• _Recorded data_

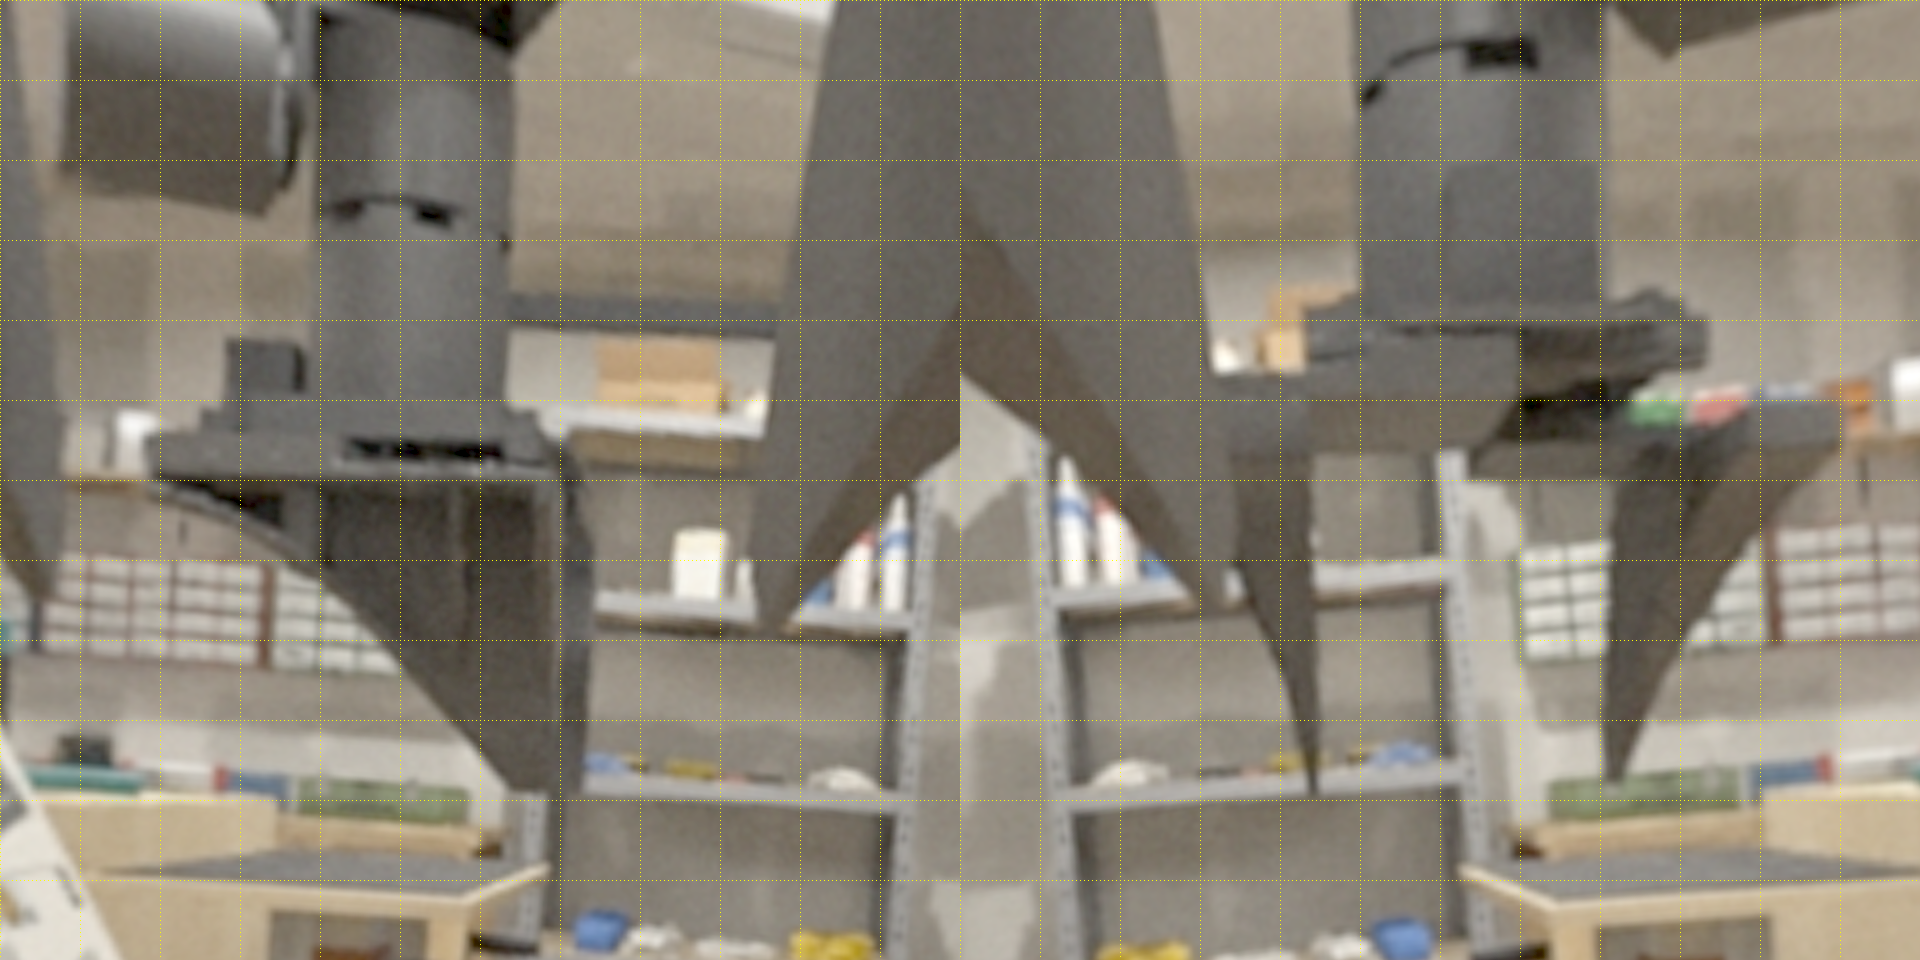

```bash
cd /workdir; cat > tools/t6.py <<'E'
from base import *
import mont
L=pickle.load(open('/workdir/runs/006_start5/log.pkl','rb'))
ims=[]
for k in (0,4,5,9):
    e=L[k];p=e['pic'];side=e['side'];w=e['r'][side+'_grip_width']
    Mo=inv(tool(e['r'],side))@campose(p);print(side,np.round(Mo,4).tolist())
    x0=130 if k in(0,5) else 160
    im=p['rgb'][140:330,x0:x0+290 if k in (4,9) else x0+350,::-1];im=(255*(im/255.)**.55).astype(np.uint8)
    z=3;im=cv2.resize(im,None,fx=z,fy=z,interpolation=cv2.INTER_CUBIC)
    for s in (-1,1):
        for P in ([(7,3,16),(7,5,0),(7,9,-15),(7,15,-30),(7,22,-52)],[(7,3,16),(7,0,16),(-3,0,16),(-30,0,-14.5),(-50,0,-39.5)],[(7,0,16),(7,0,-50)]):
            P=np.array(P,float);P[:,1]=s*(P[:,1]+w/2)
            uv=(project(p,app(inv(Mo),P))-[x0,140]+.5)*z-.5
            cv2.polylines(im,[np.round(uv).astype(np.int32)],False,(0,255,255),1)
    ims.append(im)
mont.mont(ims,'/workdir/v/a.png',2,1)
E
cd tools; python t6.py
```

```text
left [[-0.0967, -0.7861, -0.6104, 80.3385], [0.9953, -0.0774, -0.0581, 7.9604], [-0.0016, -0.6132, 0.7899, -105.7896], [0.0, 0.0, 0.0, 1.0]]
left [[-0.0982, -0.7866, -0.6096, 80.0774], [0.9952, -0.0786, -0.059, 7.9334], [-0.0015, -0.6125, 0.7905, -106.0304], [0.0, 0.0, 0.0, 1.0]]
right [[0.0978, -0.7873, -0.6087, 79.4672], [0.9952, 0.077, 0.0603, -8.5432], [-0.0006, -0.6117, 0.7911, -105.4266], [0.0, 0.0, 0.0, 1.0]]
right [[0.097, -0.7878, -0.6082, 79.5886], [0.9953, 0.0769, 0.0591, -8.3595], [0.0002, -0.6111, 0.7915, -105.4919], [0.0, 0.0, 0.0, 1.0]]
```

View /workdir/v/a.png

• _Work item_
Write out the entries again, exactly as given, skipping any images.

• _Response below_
```bash
cd /workdir; cat > tools/t6.py <<'E'
from base import *
import mont
L=pickle.load(open('/workdir/runs/006_start5/log.pkl','rb'))
ims=[]
for k in (0,4,5,9):
    e=L[k];p=e['pic'];side=e['side'];w=e['r'][side+'_grip_width']
    Mo=inv(tool(e['r'],side))@campose(p);print(side,np.round(Mo,4).tolist())
    x0=130 if k in(0,5) else 160
    im=p['rgb'][140:330,x0:x0+290 if k in (4,9) else x0+350,::-1];im=(255*(im/255.)**.55).astype(np.uint8)
    z=3;im=cv2.resize(im,None,fx=z,fy=z,interpolation=cv2.INTER_CUBIC)
    for s in (-1,1):
        for P in ([(7,3,16),(7,5,0),(7,9,-15),(7,15,-30),(7,22,-52)],[(7,3,16),(7,0,16),(-3,0,16),(-30,0,-14.5),(-50,0,-39.5)],[(7,0,16),(7,0,-50)]):
            P=np.array(P,float);P[:,1]=s*(P[:,1]+w/2)
            uv=(project(p,app(inv(Mo),P))-[x0,140]+.5)*z-.5
            cv2.polylines(im,[np.round(uv).astype(np.int32)],False,(0,255,255),1)
    ims.append(im)
mont.mont(ims,'/workdir/v/a.png',2,1)
E
cd tools; python t6.py
```

```text
left [[-0.0967, -0.7861, -0.6104, 80.3385], [0.9953, -0.0774, -0.0581, 7.9604], [-0.0016, -0.6132, 0.7899, -105.7896], [0.0, 0.0, 0.0, 1.0]]
left [[-0.0982, -0.7866, -0.6096, 80.0774], [0.9952, -0.0786, -0.059, 7.9334], [-0.0015, -0.6125, 0.7905, -106.0304], [0.0, 0.0, 0.0, 1.0]]
right [[0.0978, -0.7873, -0.6087, 79.4672], [0.9952, 0.077, 0.0603, -8.5432], [-0.0006, -0.6117, 0.7911, -105.4266], [0.0, 0.0, 0.0, 1.0]]
right [[0.097, -0.7878, -0.6082, 79.5886], [0.9953, 0.0769, 0.0591, -8.3595], [0.0002, -0.6111, 0.7915, -105.4919], [0.0, 0.0, 0.0, 1.0]]
```

View /workdir/v/a.png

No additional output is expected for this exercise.